Re: Testing an AGPGART driver with radeon.test=1

2009-12-16 Thread Michel Dänzer
On Tue, 2009-12-15 at 22:26 +0100, Gerhard Pircher wrote: 
  Von: Michel Dänzer mic...@daenzer.net

  On Tue, 2009-12-15 at 13:37 +0100, Gerhard Pircher wrote: 
Von: Michel Dänzer mic...@daenzer.net
   
guess there could be many possible causes for the problem, but the
most likely seems some kind of coherency issue between the CPU
writes and GPU reads.
   Well, the northbridge doesn't guarantee coherence. So I'm sure you're
   correct. Although I can only see the problem ATM, when the GPU writes
   data to system memory, which is later read by the CPU.
  
  What exactly does 'can see' mean?
 :)
 Well, I didn't verify that this happens on my machine. But I'm sure it
 is the case with memory allocated by the generic AGP layer functions (as
 far as I can see they allocate cacheable memory), as the bridge's snoop
 logic is buggy. As you say, it must be some sort of coherency issue.

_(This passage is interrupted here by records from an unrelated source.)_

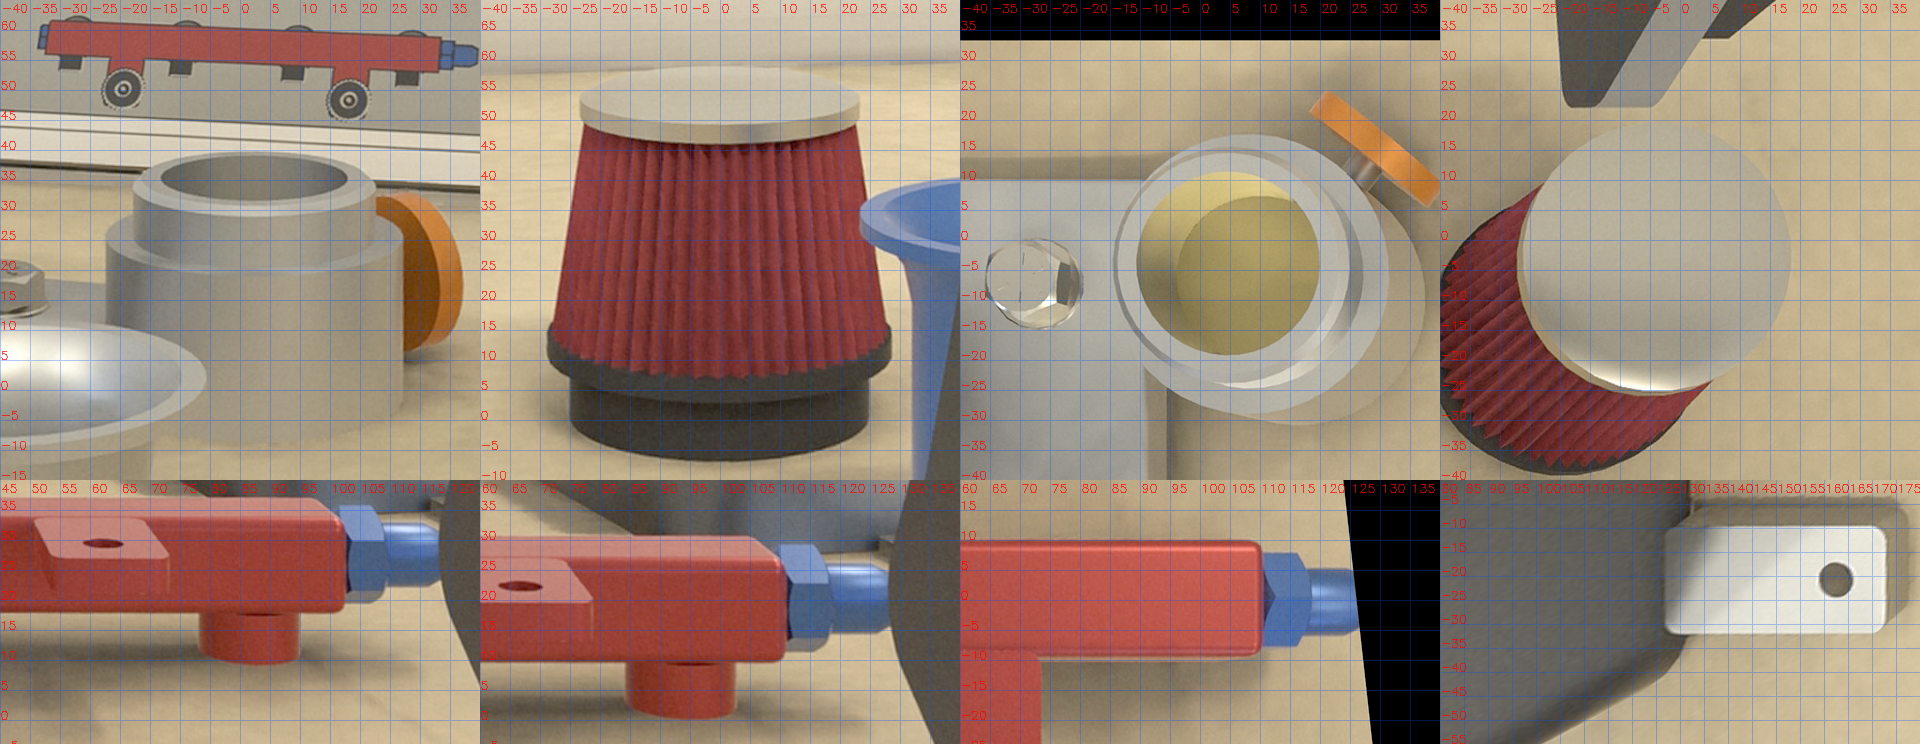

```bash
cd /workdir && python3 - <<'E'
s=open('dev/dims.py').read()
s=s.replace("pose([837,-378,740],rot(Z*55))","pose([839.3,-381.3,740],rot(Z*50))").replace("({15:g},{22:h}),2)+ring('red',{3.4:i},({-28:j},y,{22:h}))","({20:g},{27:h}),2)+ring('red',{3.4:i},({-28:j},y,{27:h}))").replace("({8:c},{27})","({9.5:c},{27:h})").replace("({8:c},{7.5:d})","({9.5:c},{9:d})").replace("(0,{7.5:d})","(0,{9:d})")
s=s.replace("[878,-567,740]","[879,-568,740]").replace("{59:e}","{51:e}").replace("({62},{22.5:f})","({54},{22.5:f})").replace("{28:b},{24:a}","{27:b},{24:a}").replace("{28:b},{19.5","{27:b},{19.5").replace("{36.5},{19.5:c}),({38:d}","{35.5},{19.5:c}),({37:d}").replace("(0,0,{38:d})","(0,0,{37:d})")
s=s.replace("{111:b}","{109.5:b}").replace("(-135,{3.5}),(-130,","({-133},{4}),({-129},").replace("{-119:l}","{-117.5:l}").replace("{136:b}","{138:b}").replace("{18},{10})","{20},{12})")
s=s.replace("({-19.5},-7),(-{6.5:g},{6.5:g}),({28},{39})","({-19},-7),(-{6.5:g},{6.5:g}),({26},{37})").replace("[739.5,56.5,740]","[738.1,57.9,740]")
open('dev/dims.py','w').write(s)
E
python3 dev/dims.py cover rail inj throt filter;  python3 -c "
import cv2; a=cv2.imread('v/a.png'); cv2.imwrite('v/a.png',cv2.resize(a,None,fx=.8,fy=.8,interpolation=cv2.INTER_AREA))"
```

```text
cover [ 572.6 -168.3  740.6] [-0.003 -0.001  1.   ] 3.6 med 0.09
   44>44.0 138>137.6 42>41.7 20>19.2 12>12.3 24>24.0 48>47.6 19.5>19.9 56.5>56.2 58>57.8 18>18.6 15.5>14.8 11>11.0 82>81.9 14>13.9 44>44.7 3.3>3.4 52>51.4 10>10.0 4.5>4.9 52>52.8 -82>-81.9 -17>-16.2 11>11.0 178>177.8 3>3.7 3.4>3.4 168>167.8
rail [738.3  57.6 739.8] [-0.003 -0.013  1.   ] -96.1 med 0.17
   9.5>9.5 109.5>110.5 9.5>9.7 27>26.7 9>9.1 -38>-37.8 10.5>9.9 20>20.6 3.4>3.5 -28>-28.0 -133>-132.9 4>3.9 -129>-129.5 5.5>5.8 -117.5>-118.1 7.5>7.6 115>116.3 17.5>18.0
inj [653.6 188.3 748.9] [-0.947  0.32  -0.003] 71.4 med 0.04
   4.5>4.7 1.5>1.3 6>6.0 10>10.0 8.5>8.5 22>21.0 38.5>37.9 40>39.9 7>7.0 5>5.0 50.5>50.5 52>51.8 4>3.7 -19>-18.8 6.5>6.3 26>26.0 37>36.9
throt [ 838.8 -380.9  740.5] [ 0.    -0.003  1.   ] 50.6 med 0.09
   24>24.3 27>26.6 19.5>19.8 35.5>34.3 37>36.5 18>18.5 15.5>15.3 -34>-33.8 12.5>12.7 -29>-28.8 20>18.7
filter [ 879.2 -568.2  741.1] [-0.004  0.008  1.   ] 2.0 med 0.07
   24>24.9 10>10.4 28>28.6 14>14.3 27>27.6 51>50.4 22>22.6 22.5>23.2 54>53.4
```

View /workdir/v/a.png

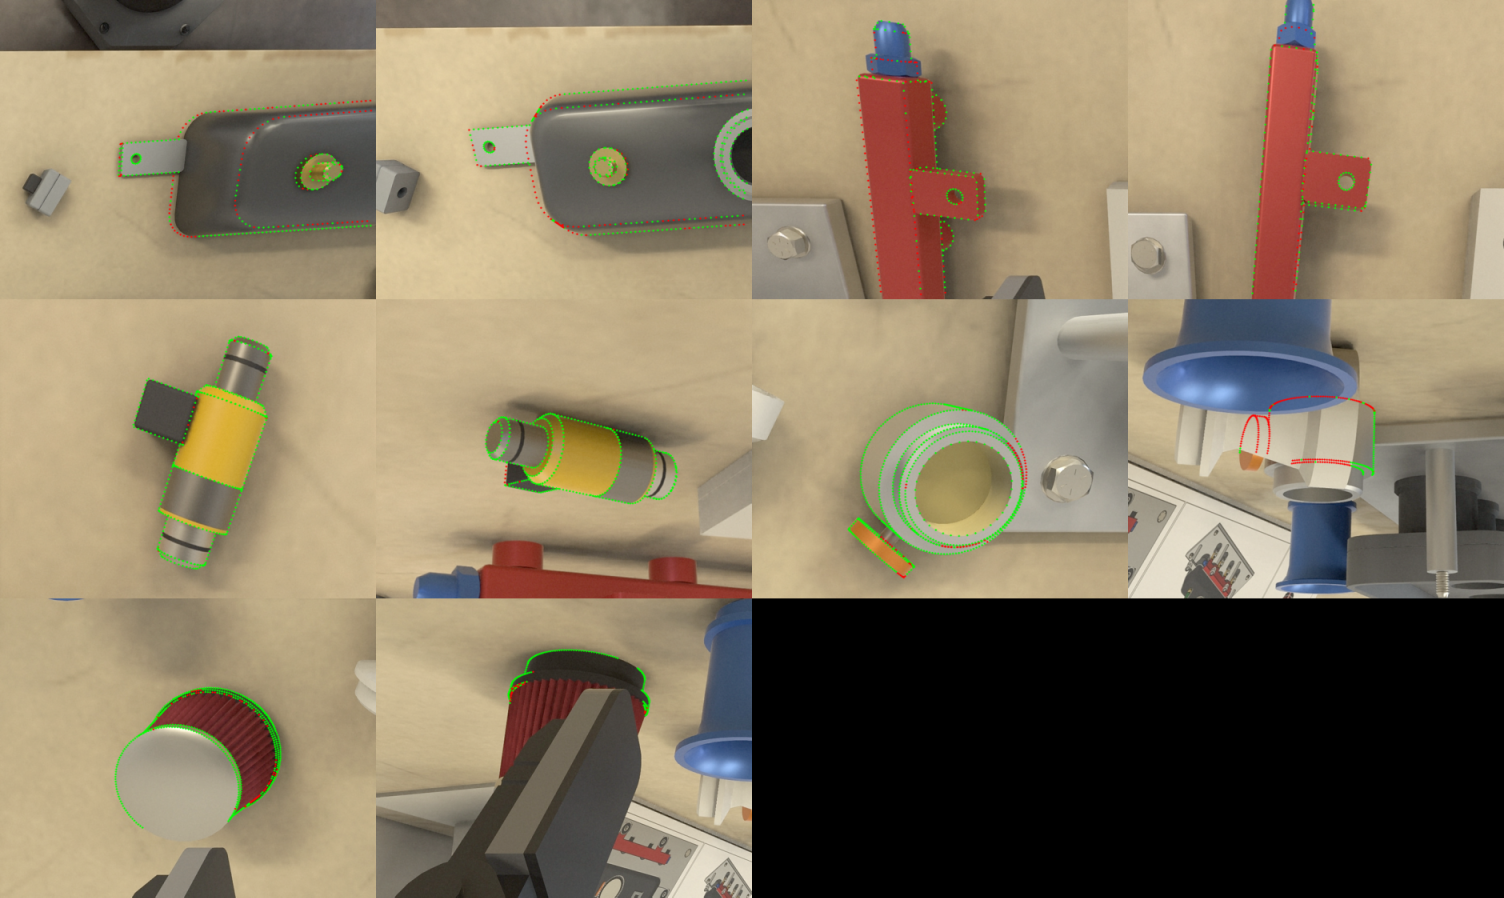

I don't think we've ever used cacheable memory with any AGP bridge in
Linux.


   I guess the memory used for this test is allocated by the AGP layer
   and not by the radeon driver?
  
  No, it's allocated by radeon/TTM.
 And this memory is mapped uncacheable by radeon/TTM?

Yes.

 Doesn't that limit the maximum usable memory for radeon/TTM to the
 vmalloc space?

That could only be relevant for kernel mappings. The kernel only maps
buffer object (BO) memory when/while necessary, which usually isn't the
case.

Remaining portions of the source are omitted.